I promise, this will be the last post from that ride on
April 17th to Reedsburg.
If you read last Wednesday’s blog, you may remember that we
drove to the tiny town of Rock Springs to visit the Big Cat Rescue. (The town
was a little bit bigger than this one building, but not by much.)
From the Wisconsin DNR website:
Ableman's Gorge is a classic gorge cut by the Baraboo
River through Baraboo quartzite, Cambrian sandstone, and conglomerate. The
cliffs and rocky slopes rise about 200 feet above the river to form a wall
nearly three-fourths of a mile long, oriented east-west, which then abruptly
turns south for a similar distance. The latter portion is 250-450 feet wide and
is composed of irregular quartzite cliffs. Ableman's Gorge is owned by the DNR
and the University of Wisconsin and was designated a State Natural Area in
1969.
The website also says:
The area is widely used for geology research and a plaque
honors researcher Charles Van Hise, who formulated some of his principles of
structural deformation and metamorphism here.

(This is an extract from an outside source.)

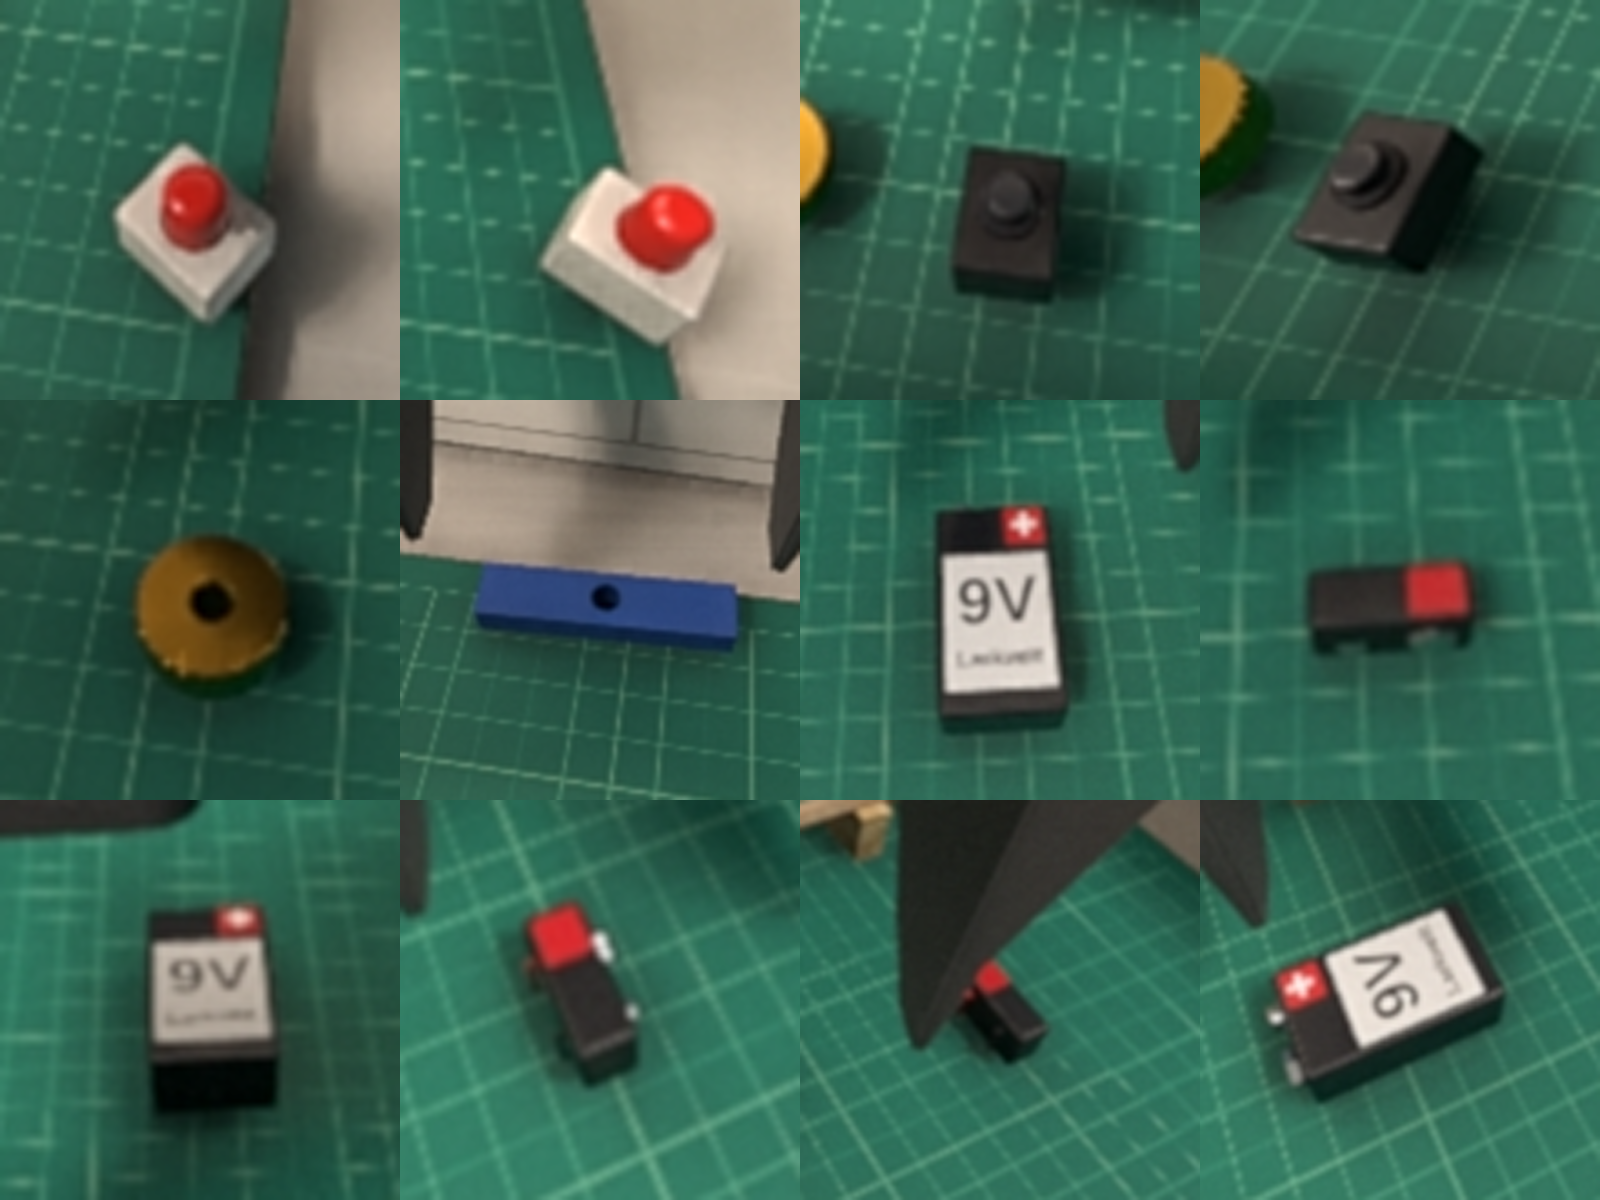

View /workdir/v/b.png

This is from the dedication of the historic site:
Van Hise Monolith Gains National Historic Status - Terry
Devitt
Tucked away in the Baraboo River Valley gorge is the rock
that made Wisconsin famous.
First used more than a century ago by University of
Wisconsin geologist Charles R. Van Hise to teach some of the principles of
geology, the solitary outcrop of Baraboo quartzite is for scientists the single
most famous geological feature in the garden of stony wonders that is the
Baraboo Hills.
A mecca of geology, like much of the region, the rock was
used by Van Hise to show his disciples the hidden secrets of the structure and
history of the Earth. And his students and generations of textbooks writers
carried its lessons worldwide.
Who knew that a rock could be world-famous? I don't recall ever studying geology, even though I love rocks. I feel like I have missed out on so much by living my sheltered life.